As of the census of 2000, there were 485 people, 229 households, and 141 families residing in the city. The population density was 622.5 PD/sqmi. There were 251 housing units at an average density of 322.2 /sqmi. The racial makeup of the city was 96.49% White, 3.30% African American, and 0.21% from two or more races. Hispanic or Latino of any race were 0.41% of the population.

There were 229 households, out of which 23.6% had children under the age of 18 living with them, 47.6% were married couples living together, 10.0% had a female householder with no husband present, and 38.4% were non-families. 36.7% of all households were made up of individuals, and 22.7% had someone living alone who was 65 years of age or older. The average household size was 2.12 and the average family size was 2.70.

In the city, the population was spread out, with 20.4% under the age of 18, 9.5% from 18 to 24, 21.4% from 25 to 44, 24.3% from 45 to 64, and 24.3% who were 65 years of age or older. The median age was 44 years. For every 100 females, there were 85.1 males. For every 100 females age 18 and over, there were 73.1 males.

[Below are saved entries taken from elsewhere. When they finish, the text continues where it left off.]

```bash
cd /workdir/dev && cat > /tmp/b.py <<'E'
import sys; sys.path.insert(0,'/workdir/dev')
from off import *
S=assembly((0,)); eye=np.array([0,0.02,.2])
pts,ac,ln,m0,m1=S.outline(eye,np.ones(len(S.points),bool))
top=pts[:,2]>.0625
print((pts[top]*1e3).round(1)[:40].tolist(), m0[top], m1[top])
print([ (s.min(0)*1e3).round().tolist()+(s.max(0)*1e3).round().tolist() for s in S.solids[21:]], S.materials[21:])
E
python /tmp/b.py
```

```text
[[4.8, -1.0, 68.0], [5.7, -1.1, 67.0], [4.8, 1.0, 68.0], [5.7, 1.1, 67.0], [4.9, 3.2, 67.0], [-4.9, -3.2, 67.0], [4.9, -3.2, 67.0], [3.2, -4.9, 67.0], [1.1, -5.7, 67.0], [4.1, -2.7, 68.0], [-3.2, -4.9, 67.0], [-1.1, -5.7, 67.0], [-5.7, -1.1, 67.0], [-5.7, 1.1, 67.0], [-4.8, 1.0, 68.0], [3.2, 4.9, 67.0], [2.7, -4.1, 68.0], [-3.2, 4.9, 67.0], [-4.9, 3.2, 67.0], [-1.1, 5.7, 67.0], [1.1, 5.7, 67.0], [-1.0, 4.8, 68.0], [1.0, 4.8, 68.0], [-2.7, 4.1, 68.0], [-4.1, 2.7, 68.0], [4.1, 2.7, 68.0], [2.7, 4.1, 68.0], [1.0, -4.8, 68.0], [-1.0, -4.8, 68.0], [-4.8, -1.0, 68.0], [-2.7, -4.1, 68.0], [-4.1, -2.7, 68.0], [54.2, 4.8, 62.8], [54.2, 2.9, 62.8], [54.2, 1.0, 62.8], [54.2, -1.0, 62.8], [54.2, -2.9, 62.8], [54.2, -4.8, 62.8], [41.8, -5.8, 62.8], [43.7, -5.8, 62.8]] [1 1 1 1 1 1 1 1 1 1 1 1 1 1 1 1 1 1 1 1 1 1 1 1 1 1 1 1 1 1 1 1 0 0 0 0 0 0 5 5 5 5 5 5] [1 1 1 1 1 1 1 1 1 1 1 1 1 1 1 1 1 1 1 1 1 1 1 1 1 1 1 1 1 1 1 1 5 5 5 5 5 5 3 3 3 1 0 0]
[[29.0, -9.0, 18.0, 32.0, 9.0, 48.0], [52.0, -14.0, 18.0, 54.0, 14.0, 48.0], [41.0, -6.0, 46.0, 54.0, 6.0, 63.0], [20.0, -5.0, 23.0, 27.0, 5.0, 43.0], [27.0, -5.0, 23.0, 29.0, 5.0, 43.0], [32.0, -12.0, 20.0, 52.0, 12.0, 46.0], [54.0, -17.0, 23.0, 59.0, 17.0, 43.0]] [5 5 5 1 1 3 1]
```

The median income for a household in the city was $23,750, and the median income for a family was $32,143. Males had a median income of $25,417 versus $19,091 for females. The per capita income for the city was $12,994. About 12.5% of families and 17.6% of the population were below the poverty line, including 18.1% of those under age 18 and 22.4% of those age 65 or over.

Historical population
| Census | Pop. | Note | %± |
| 1910 | 376 |  | — |
| 1920 | 378 |  | 0.5% |
| 1930 | 355 |  | −6.1% |
| 1940 | 414 |  | 16.6% |
| 1950 | 453 |  | 9.4% |
| 1960 | 466 |  | 2.9% |
| 1970 | 593 |  | 27.3% |
| 1980 | 611 |  | 3.0% |
| 1990 | 538 |  | −11.9% |
| 2000 | 485 |  | −9.9% |
| 2010 | 474 |  | −2.3% |
| 2020 | 480 |  | 1.3% |
U.S. Decennial Census

==Commerce==
The city lacks any major sources of commerce. The largest business is Best Glove, Inc., a medical and industrial glove supplier.